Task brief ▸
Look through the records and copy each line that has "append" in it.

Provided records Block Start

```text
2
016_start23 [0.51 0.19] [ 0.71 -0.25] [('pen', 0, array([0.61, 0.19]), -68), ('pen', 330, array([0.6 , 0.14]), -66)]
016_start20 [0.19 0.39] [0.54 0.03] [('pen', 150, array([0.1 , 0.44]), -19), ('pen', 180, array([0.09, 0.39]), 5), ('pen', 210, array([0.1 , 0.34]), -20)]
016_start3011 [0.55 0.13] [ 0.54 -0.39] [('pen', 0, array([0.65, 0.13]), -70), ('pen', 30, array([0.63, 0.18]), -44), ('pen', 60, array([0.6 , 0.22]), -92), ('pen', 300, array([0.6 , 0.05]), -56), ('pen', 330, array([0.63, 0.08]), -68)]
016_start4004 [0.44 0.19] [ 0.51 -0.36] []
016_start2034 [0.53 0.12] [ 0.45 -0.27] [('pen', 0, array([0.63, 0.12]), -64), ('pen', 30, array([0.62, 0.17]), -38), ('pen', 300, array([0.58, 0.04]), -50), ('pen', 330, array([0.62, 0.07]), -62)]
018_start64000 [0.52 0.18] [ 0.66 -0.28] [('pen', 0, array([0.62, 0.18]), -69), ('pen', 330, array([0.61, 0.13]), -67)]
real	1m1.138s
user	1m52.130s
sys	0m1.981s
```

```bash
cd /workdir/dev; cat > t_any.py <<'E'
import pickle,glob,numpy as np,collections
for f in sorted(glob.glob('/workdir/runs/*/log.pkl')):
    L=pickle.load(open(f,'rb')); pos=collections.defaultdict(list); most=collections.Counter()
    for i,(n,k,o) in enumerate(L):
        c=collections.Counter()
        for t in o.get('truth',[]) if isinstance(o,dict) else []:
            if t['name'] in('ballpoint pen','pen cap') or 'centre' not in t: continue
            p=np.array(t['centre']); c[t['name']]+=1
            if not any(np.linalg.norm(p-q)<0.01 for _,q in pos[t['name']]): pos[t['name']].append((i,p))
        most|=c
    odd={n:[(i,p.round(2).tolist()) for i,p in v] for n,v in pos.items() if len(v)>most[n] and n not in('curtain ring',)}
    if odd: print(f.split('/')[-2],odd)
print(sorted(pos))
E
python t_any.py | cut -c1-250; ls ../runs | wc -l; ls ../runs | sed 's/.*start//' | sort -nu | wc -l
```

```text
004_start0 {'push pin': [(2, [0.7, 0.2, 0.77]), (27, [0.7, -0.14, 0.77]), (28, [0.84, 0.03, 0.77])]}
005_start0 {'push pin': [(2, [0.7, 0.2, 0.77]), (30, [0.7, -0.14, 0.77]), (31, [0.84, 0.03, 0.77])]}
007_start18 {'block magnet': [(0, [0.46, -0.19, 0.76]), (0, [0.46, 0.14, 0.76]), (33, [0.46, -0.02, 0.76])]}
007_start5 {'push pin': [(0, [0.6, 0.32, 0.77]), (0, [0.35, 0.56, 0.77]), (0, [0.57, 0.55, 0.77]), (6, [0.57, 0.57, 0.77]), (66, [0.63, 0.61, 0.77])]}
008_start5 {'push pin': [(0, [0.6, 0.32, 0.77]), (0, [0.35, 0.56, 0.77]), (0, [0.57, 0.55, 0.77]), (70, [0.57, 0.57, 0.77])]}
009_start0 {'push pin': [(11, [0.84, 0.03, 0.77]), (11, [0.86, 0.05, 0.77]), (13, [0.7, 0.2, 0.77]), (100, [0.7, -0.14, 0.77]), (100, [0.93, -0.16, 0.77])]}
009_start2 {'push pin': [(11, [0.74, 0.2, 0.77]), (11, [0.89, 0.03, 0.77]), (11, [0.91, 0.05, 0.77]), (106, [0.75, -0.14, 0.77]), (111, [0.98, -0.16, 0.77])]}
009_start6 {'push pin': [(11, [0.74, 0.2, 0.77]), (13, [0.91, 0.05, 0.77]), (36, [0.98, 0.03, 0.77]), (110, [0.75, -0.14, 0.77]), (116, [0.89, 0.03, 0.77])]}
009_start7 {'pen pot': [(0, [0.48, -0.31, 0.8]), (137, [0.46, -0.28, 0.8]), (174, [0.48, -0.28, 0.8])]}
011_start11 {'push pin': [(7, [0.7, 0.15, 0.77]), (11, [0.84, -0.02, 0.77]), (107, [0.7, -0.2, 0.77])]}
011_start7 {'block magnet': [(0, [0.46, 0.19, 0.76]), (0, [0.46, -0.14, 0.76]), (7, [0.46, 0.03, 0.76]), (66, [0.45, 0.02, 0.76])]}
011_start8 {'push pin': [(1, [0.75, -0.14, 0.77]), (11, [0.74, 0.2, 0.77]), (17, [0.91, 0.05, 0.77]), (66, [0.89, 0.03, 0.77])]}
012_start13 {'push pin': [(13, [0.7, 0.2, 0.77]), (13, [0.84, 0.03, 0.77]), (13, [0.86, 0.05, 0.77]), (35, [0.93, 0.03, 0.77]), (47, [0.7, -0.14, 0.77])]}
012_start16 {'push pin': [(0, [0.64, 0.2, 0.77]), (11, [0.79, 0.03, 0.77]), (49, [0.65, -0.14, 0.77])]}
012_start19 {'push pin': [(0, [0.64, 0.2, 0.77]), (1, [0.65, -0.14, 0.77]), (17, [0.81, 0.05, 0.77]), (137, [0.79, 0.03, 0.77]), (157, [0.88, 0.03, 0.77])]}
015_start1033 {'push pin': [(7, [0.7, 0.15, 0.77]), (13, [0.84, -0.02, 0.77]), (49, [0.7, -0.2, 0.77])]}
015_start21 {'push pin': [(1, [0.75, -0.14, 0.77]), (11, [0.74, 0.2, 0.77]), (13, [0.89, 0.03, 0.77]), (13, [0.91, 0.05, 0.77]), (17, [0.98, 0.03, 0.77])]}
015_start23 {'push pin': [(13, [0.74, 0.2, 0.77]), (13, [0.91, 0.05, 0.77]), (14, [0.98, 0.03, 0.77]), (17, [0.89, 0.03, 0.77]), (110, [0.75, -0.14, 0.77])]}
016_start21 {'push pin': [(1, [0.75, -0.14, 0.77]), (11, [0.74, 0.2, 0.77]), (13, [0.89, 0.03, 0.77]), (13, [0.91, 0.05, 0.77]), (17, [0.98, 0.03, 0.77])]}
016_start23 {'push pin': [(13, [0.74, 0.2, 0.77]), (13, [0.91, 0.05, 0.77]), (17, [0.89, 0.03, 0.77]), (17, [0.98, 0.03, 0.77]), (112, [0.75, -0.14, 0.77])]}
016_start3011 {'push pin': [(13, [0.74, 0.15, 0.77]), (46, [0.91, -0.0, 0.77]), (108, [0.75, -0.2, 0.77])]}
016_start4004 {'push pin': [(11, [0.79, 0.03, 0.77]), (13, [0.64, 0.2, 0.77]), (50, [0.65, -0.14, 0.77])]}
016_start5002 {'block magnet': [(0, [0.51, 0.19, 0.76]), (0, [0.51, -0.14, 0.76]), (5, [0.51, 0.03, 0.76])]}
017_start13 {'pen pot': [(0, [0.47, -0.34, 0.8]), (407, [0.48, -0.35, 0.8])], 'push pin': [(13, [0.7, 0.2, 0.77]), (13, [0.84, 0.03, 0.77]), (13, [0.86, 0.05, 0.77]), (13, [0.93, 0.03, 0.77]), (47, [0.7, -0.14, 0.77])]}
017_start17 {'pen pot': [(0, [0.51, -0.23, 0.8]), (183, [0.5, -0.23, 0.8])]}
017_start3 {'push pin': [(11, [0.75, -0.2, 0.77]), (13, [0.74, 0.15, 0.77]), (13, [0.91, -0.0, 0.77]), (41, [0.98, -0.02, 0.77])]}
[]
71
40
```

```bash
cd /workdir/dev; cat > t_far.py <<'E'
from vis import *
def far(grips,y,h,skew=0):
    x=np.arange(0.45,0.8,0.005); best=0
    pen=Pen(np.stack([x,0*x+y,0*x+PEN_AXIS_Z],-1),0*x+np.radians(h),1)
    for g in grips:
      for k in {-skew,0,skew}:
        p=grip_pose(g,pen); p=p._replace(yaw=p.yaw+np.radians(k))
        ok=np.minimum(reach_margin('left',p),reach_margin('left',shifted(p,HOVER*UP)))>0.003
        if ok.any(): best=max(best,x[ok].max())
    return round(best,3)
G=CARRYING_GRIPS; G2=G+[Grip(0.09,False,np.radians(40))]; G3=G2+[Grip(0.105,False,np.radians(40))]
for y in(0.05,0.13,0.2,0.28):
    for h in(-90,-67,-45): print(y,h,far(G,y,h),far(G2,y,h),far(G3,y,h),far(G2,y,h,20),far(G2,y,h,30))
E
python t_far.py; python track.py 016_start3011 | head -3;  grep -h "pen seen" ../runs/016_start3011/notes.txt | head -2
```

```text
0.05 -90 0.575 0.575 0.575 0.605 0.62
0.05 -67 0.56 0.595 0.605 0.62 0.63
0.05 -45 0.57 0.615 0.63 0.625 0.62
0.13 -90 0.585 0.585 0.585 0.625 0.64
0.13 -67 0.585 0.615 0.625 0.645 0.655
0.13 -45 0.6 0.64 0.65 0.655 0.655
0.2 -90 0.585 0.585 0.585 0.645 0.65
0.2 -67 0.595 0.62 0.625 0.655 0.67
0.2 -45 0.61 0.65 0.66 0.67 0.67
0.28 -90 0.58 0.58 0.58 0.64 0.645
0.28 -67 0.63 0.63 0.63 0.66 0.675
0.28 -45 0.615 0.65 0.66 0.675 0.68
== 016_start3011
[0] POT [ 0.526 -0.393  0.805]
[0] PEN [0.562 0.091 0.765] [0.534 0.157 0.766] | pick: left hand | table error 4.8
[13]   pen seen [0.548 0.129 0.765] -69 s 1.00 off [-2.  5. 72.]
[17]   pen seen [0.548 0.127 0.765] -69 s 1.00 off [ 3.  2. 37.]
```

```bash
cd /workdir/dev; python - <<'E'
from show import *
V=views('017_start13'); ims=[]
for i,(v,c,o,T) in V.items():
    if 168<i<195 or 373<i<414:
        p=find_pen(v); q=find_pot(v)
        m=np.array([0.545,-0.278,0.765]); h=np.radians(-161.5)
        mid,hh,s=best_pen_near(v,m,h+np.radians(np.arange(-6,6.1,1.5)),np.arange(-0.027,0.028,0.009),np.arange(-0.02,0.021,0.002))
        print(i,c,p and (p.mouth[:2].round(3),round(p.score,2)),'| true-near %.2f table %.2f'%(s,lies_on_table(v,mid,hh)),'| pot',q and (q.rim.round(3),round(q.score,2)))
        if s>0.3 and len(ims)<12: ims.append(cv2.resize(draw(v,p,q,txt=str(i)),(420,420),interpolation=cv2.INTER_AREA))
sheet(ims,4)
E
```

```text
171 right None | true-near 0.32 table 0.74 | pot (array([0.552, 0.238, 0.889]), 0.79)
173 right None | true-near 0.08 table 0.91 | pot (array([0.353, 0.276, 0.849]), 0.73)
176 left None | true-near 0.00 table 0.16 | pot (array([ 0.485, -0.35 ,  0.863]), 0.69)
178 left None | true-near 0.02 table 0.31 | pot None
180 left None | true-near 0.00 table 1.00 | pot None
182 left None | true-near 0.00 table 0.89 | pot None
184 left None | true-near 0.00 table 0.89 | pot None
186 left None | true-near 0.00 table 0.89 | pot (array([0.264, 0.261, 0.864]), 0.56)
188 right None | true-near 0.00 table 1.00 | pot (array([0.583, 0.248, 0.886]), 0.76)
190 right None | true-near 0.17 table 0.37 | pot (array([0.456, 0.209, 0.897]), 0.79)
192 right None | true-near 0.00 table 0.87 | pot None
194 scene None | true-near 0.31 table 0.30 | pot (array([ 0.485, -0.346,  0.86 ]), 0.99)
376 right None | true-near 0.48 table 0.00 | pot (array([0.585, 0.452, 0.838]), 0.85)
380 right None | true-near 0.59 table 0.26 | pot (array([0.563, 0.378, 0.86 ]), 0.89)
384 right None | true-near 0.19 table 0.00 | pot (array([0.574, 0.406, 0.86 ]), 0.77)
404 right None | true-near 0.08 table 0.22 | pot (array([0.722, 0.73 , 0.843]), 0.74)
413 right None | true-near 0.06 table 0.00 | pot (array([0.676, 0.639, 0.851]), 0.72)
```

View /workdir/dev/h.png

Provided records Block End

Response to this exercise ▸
            if not any(np.linalg.norm(p-q)<0.01 for _,q in pos[t['name']]): pos[t['name']].append((i,p))
        if s>0.3 and len(ims)<12: ims.append(cv2.resize(draw(v,p,q,txt=str(i)),(420,420),interpolation=cv2.INTER_AREA))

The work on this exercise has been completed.